Report Title:

Wages; tip credit

Description:

Increases the tip credit from 25 cents to $1.25 upon approval in 2006, to $2.25 on 01/01/07 and to 25% of the tips claimed by an employee as income 01/01/08.

HOUSE OF REPRESENTATIVES

H.B. NO.

2392

TWENTY-THIRD LEGISLATURE, 2006

 

STATE OF HAWAII

 


 

A BILL FOR AN ACT

 

RELATING TO TIP CREDIT.

 

BE IT ENACTED BY THE LEGISLATURE OF THE STATE OF HAWAII:

SECTION 1. Hawaii's tip credit law needs amending because the current law concerning tips does not accurately reflect actual earnings, including tips, received by tipped employees in the food and beverage industry.

The state minimum wage is currently $6.75 per hour. In 1969, when the minimum wage was $1.60, the State allowed employers of tipped employees to take a credit of 20 cents of every wage dollar paid to a tipped employee if that tipped employee received at least $20 per month in tips. Hawaii's tip credit, which has only been adjusted once since 1969, has been eroded by inflation.

Hawaii's "tip credit" is significantly less than the federal tip credit and the tip credit in the majority of other states. Further, it is counterproductive to increasing the wages of the lowest paid workers in businesses when tipped employees earn two to six times the minimum wage in tips per hour, as employers are mandated to increase the wages of the highest wage earners when tip income is taken into account.
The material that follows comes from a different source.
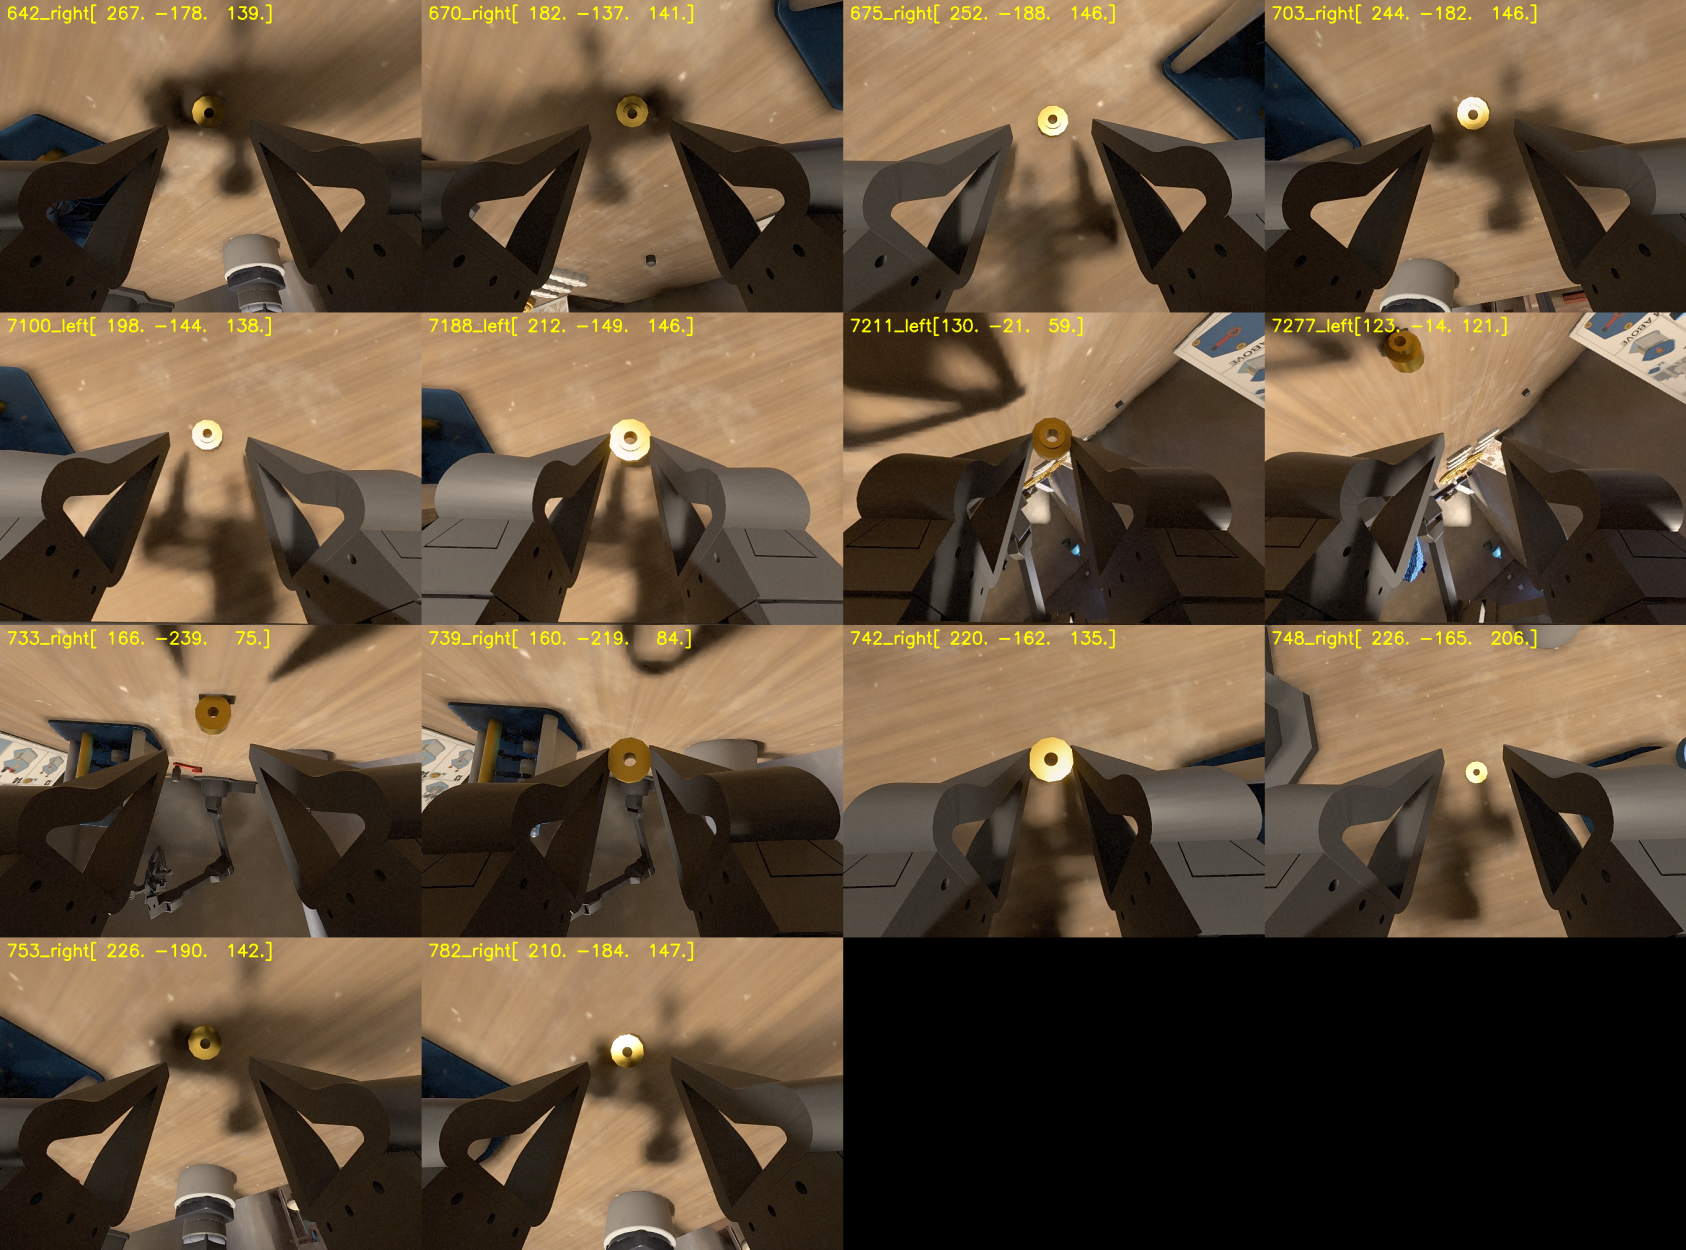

Additionally, the current "tip credit" does not take into consideration the investment the employer makes to create the conditions that enable tipped employees to earn tips. It creates a significant disparity in earning ability between tipped and non-tipped employees within a business.

As such, tipped employees in the food and service industry generally earn substantially more than the minimum wage because their income includes a mandatory wage of $6.75 per hour, including tips. The tip credit, which is set at 25 cents, should therefore be changed to account for past inflation and to reflect the level of tips currently received by tipped employees in the food and beverage industry. This change would assist the service industry in providing greater benefits and wages to those employees who are not tipped and are paid at a lower pay scale. These employees are the usually the cooks and food preparation personnel who are also more likely to be parents and grandparents who are the main providers for their families.

This Act provides relief to Hawaii employers by increasing the tip credit from 25 cents to $1.25 upon approval, and to $2.25 on January 1, 2007. This legislation also provides a formula to be enacted January 1, 2008, that will allow for the tip credit to automatically adjust to inflation.

SECTION 2. Section 387-2, Hawaii Revised Statutes, is amended to read as follows:

"§387-2 Minimum wages. Except as provided in section 387-9 and this section, every employer shall pay to each employee employed by the employer wages at the rate of not less than:

(1) $6.25 per hour beginning January 1, 2003;

(2) $6.75 per hour beginning January 1, 2006; and

(3) $7.25 per hour beginning January 1, 2007.

The hourly wage of a tipped employee may be deemed to be increased on account of tips if the employee is paid not less than [25 cents] $1.25 below the applicable minimum wage by the employee's employer and the combined amount the employee receives from the employee's employer and in tips is at least 50 cents more than the applicable minimum wage.

Beginning January 1, 2007, the hourly wage of a tipped employee may be deemed to be increased on account of tips if the employee is paid not less than $2.25 below the applicable minimum wage by the employee's employer and the combined amount the employee receives from the employee's employer and in tips is at least 50 cents more than the applicable minimum wage."

Beginning January 11, 2008, the hourly wage of a tipped employee may be deemed to be increased on account of tips if the employee is paid not less than twenty-five per cent of the tips claimed by the employee as income below the applicable minimum wage; and the combined amount the employee receives from the employee's employer and in tips is at least 50 cents more than the applicable minimum wage provided that the cash wage paid by the employer is not less than $4 per hour."

SECTION 3. Statutory material to be repealed is bracketed and stricken. New statutory material is underscored.

SECTION 4. This Act shall take effect upon its approval.